И вот 26 сентября 1936 года Ягода был переведен в наркомат связи тоже вроде бы начальником. Это была какая-то расстрельная должность. Ее к тому времени занимал обреченный А. И. Рыков. Но на новом месте экс-наркомвнудел не появился. Двухмесячный отпуск, потом отставка из генеральского звания, в конце марта Ягода был уже арестован. Формально назначение Ежова не было повышением. Должность секретаря ЦК и председателя КПК в советской иерархии выше. Но только с этих пор он мог видеться со Сталиным почти ежедневно, бывать у него на даче, участвовать в застольях.

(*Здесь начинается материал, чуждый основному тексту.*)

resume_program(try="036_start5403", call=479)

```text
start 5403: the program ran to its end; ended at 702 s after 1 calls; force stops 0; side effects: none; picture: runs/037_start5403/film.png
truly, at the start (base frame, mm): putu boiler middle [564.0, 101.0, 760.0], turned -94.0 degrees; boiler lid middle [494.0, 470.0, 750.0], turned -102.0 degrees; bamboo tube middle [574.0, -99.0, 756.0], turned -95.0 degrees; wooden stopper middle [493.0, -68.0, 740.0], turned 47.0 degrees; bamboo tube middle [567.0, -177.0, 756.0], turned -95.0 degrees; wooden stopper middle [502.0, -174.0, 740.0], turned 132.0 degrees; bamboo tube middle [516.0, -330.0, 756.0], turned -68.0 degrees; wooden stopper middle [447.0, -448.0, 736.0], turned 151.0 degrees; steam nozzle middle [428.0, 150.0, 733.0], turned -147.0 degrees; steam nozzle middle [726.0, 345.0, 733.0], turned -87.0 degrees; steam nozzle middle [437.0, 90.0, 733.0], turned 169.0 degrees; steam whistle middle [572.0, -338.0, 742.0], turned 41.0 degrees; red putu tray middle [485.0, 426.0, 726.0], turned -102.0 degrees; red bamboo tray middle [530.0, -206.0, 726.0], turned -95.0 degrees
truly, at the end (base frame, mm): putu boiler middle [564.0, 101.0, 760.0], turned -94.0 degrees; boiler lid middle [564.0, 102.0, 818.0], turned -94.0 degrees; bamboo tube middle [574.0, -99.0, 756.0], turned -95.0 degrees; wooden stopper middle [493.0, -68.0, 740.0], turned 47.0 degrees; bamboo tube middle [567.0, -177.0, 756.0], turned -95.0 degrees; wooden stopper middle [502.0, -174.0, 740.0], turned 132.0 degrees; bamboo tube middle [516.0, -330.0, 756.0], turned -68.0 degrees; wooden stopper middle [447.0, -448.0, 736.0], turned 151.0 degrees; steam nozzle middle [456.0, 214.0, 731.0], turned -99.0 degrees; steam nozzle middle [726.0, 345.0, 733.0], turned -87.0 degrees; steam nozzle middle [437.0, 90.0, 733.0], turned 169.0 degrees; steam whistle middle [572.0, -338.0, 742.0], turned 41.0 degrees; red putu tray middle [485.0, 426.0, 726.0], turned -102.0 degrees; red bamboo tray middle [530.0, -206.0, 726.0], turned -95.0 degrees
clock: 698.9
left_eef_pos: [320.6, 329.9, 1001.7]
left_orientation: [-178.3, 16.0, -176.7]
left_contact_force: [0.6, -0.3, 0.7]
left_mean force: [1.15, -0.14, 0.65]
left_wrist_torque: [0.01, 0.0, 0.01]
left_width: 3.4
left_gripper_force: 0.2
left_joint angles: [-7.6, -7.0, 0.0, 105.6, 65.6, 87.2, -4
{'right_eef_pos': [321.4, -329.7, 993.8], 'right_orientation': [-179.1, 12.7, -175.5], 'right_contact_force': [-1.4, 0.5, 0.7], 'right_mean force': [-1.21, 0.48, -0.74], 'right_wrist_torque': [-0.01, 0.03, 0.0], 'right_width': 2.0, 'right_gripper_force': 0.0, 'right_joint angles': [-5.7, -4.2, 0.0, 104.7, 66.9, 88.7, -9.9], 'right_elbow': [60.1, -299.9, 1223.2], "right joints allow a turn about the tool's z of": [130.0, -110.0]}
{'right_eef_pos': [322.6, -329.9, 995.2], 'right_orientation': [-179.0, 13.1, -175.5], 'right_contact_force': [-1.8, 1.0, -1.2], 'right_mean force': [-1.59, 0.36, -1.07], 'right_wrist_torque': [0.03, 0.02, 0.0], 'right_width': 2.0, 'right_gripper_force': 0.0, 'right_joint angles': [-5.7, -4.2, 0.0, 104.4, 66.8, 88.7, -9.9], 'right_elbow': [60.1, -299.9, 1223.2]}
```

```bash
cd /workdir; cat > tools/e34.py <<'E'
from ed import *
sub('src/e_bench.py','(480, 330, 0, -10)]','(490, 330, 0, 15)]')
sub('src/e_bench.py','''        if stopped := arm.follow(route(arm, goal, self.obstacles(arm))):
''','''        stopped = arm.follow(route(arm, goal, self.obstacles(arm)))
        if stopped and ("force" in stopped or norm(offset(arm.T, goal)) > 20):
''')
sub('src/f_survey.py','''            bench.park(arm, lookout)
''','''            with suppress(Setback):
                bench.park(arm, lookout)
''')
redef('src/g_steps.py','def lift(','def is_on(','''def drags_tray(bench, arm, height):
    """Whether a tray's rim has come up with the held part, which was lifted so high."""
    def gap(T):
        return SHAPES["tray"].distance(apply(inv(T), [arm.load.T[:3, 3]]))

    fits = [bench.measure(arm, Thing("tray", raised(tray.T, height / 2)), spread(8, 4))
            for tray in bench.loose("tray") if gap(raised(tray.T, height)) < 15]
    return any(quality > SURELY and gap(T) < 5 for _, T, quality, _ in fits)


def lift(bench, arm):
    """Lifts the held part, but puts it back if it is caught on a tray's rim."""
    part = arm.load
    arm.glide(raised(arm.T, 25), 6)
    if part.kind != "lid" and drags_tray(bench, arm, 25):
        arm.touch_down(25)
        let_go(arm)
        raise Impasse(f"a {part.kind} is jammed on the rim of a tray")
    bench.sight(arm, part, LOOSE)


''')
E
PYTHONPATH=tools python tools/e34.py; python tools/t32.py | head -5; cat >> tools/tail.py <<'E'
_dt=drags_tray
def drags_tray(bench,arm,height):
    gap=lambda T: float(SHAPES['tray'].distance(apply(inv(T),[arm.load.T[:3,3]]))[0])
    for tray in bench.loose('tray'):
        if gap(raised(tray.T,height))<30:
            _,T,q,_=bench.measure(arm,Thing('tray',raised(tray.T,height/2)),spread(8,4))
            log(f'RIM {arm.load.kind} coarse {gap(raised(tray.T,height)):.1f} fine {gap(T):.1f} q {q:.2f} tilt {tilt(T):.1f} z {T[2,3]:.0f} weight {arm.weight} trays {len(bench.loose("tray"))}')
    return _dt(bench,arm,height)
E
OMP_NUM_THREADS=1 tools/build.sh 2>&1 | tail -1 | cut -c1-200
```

Высшая власть. Даже очень. Заместителями Ежова стали начальник ГУЛАГ Матвей Берман и друг Маяковского Яков Агранов. Чуть позже к ним присоединился Михаил Фриновский.
Еще до назначения Ежова, до того, как его портрет начали носить на демонстрациях 7 ноября и 1 мая, но когда ближайшему окружению Ежова стало ясно, куда он метит, летом 1936 года Бабель приехал на дачу Николая Ивановича со знаменитым певцом Леонидом Утесовым. Выпив и закусив, писатель и артист возвращались вместе. Утесов вспоминал: «Я спросил Бабеля: „Так у кого же мы были? Кто он, человек в форме?“ Но Бабель молчал загадочно… Я говорю тогда о хозяине дачи: „Рыбников! Штабс-капитан Рыбников[21]!“ На что Бабель ответил мне со смехом: „Когда ваш штабс-капитан вызывает к себе членов ЦК, то у них от этого полные штаны“».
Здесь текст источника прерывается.